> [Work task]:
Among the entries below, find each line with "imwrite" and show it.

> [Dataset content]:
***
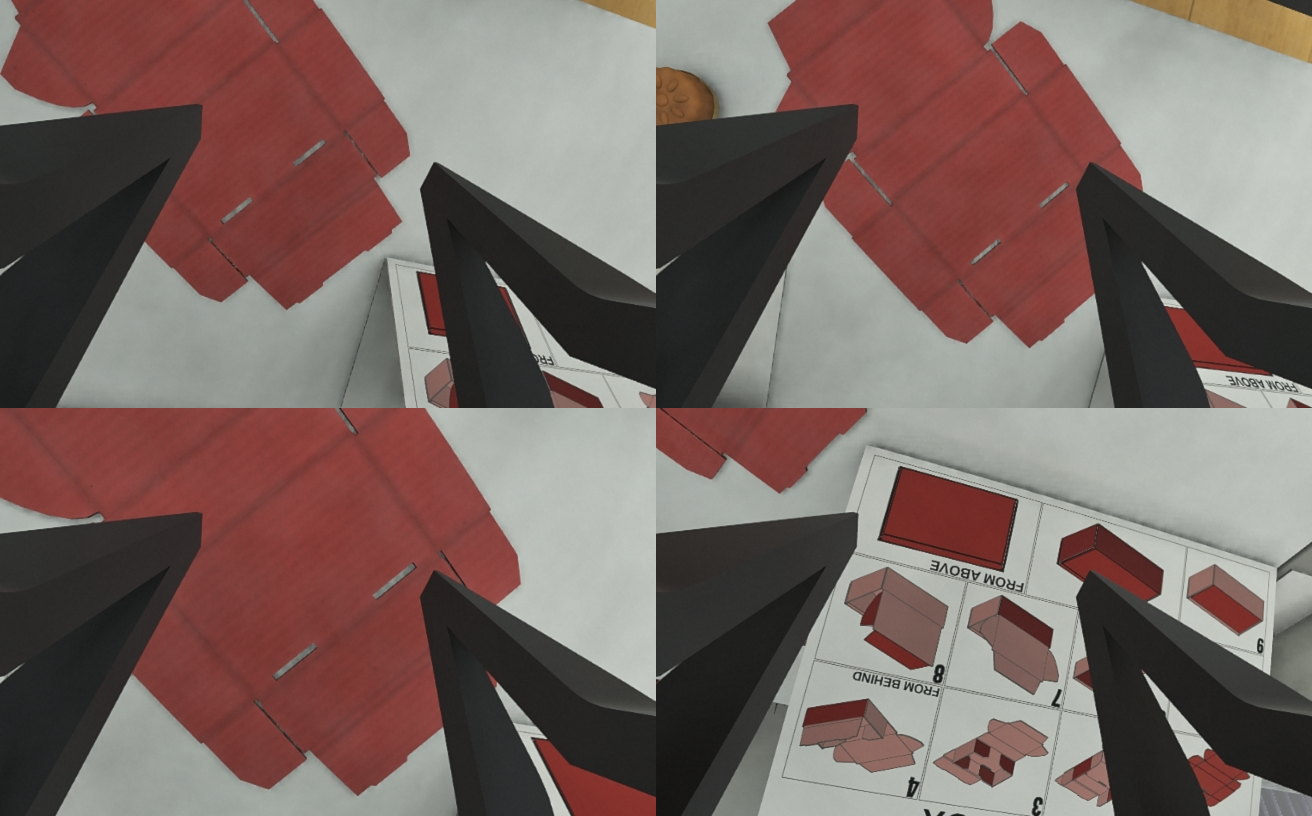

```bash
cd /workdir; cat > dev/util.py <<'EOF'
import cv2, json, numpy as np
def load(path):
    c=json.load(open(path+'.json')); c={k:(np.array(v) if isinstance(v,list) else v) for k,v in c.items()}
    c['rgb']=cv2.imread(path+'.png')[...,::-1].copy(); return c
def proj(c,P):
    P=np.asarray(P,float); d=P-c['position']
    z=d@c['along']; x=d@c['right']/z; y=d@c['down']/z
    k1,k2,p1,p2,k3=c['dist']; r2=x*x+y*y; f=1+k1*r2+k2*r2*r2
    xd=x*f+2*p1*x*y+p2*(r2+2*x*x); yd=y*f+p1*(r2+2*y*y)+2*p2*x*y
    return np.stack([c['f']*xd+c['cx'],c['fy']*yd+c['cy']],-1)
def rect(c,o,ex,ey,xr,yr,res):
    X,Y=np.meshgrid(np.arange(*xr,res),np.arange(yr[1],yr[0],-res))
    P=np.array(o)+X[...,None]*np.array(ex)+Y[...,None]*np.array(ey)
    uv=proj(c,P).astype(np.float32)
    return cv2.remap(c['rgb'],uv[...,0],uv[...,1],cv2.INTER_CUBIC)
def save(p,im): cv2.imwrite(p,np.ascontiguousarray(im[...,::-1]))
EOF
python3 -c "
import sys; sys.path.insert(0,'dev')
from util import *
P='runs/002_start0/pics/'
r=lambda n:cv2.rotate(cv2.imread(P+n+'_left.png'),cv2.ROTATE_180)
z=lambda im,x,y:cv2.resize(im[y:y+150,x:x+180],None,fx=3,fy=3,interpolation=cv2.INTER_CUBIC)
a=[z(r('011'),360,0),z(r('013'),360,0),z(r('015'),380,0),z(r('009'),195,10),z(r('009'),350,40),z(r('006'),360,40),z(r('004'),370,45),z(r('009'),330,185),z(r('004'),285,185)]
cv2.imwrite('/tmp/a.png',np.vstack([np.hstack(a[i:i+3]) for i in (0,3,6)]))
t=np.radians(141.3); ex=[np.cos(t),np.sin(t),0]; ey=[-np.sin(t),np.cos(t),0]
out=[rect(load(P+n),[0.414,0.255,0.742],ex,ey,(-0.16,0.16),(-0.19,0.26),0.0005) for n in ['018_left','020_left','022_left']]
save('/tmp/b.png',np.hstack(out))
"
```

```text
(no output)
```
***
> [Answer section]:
def save(p,im): cv2.imwrite(p,np.ascontiguousarray(im[...,::-1]))
cv2.imwrite('/tmp/a.png',np.vstack([np.hstack(a[i:i+3]) for i in (0,3,6)]))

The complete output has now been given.